Often the outcome is reassurance. Occasionally it is a small adjustment. Either way, the clarity is valuable. -
5 Step 5
The State Pension Remains Foundational
The full new State Pension is currently worth just over £11,000 per year, subject to qualifying National Insurance years. For many retirees, this forms the foundation of retirement income.
Checking your State Pension forecast, and National Insurance record, can highlight gaps that may still be addressed. In certain circumstances, voluntary contributions can increase entitlement, although this requires careful assessment.
Too often, we meet clients who have never checked their record and simply assume everything is in order. Year end provides a natural prompt to confirm rather than assume.
Why Focus Matters
Pension legislation has changed repeatedly in recent years. The Lifetime Allowance charge has been removed, the annual allowance has increased, and tapering rules affect some higher earners. The technical landscape continues to evolve.
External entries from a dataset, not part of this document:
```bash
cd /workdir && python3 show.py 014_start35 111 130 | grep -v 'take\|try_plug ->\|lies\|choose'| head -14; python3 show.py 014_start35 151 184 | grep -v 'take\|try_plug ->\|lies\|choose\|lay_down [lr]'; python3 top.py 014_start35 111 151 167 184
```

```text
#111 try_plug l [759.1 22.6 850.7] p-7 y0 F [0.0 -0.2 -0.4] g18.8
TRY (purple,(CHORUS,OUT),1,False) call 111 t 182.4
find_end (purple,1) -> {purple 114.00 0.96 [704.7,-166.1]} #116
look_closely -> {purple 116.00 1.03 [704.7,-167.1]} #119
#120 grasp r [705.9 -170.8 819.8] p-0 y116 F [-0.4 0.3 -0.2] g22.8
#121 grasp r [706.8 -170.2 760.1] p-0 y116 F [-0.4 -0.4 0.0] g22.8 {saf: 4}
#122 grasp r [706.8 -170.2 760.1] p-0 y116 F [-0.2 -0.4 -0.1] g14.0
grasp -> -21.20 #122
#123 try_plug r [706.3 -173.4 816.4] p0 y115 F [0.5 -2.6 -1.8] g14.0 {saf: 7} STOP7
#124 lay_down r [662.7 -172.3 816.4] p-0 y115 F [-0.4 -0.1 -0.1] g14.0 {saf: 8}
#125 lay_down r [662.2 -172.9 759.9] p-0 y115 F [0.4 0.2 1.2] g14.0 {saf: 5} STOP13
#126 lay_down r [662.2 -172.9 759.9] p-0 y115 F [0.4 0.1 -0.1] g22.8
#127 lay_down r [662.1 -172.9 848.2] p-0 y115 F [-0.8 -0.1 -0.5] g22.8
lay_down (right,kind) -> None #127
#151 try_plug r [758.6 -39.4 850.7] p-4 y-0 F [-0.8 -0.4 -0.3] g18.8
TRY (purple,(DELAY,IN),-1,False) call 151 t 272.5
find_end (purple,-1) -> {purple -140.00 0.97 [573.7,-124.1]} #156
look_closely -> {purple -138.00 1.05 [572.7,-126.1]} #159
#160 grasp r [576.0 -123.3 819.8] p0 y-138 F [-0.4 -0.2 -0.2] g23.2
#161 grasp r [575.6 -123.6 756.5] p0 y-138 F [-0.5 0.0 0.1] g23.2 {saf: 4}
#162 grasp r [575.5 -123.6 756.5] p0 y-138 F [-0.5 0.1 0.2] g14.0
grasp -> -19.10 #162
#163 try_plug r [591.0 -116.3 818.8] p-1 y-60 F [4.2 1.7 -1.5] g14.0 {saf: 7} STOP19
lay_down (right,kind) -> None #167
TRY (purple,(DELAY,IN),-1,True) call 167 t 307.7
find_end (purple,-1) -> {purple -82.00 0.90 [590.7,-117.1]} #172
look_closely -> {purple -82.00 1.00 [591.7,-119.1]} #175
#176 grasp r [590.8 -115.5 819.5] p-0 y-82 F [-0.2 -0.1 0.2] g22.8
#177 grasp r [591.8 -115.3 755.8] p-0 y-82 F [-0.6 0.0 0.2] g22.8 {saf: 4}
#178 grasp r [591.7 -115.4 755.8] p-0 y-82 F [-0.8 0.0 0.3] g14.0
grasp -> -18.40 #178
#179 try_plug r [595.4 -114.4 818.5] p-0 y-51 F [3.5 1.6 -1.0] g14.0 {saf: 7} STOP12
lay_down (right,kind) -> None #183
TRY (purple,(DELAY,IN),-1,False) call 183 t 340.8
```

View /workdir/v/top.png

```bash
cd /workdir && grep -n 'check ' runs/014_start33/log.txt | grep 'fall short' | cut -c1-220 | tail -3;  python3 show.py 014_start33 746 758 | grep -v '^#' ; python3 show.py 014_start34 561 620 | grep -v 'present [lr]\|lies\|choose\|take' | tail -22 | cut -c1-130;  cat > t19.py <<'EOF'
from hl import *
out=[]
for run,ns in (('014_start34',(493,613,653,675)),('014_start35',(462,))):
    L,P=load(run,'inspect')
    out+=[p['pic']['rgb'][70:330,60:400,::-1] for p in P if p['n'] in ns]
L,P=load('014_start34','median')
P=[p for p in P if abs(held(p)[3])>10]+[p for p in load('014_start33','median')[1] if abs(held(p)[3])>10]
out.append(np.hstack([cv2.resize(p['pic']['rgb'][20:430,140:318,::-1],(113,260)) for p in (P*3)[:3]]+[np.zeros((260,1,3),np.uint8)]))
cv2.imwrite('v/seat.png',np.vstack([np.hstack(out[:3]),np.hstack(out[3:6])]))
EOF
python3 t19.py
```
At Pension Pulse, we focus solely on pension advice. That singular focus means our conversations remain grounded in retirement outcomes rather than being diluted across multiple financial products. We look at contribution levels, tax efficiency, long term projections, beneficiary nominations and retirement timing in the round.
For most employed clients, year end planning is not about complexity. It is about ensuring that what is being done today aligns with where they intend to be in twenty or thirty years.
A Measured Pause Before the New Tax Year
If you were to continue contributing at your current level for the next decade, would you feel comfortable with the likely outcome? That’s the question that matters more than any deadline.
For some, the answer will be yes.
For others, a modest adjustment made before the tax year closes could compound meaningfully over time.
5th April is a useful checkpoint – a useful moment to review direction before another year begins.
References
Department for Work and Pensions. Automatic enrolment evaluation report.
Pensions and Lifetime Savings Association. Retirement Living Standards.
Financial Conduct Authority. Financial Lives Survey.
HM Revenue and Customs. Pension tax relief statistics.
Department for Work and Pensions. State Pension rates and qualifying criteria.